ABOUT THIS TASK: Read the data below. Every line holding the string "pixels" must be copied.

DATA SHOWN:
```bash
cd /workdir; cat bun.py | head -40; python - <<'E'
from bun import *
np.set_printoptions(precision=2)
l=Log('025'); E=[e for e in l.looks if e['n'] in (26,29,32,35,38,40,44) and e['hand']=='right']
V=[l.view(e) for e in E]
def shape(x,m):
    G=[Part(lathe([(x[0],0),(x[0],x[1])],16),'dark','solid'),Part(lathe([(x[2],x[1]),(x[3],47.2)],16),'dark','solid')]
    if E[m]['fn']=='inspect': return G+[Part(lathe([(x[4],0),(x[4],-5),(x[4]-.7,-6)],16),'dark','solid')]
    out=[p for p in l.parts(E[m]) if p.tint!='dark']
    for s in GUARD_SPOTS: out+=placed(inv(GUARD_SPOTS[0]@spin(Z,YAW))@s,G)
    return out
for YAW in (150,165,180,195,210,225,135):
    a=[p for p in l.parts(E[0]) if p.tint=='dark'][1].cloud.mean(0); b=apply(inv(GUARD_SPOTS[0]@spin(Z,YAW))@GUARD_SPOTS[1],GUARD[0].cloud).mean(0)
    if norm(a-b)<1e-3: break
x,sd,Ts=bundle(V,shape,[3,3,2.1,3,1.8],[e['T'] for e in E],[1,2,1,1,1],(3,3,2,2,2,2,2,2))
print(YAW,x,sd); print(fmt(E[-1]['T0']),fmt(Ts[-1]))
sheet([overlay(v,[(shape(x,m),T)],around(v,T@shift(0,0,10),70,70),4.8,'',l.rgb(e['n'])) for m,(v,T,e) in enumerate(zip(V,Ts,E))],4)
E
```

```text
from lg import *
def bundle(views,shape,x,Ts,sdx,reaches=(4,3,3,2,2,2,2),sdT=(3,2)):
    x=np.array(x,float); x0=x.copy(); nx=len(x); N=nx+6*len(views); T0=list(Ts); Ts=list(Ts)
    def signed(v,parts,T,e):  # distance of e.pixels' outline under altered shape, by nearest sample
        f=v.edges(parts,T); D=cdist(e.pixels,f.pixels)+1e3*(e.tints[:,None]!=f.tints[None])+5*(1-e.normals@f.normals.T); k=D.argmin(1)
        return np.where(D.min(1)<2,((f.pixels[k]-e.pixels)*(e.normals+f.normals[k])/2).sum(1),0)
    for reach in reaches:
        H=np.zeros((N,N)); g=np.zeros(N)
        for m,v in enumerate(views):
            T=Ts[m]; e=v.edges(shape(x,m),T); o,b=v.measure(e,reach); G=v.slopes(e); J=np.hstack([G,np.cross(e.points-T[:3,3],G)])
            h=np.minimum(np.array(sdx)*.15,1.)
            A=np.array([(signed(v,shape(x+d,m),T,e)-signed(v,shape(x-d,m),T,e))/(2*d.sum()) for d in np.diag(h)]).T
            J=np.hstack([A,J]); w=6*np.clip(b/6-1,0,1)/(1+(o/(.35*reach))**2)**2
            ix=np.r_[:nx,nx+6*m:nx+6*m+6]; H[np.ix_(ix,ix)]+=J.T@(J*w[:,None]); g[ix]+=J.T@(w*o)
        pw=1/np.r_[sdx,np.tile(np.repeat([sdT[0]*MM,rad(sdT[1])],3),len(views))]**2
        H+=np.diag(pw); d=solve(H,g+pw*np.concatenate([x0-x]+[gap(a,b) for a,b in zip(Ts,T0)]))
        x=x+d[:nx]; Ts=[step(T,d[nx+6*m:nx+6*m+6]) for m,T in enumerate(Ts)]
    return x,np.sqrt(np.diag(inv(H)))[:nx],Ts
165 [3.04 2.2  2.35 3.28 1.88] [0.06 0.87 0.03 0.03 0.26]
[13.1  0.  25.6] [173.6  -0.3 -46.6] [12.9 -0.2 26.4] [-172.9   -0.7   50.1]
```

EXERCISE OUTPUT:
    def signed(v,parts,T,e):  # distance of e.pixels' outline under altered shape, by nearest sample
        f=v.edges(parts,T); D=cdist(e.pixels,f.pixels)+1e3*(e.tints[:,None]!=f.tints[None])+5*(1-e.normals@f.normals.T); k=D.argmin(1)
        return np.where(D.min(1)<2,((f.pixels[k]-e.pixels)*(e.normals+f.normals[k])/2).sum(1),0)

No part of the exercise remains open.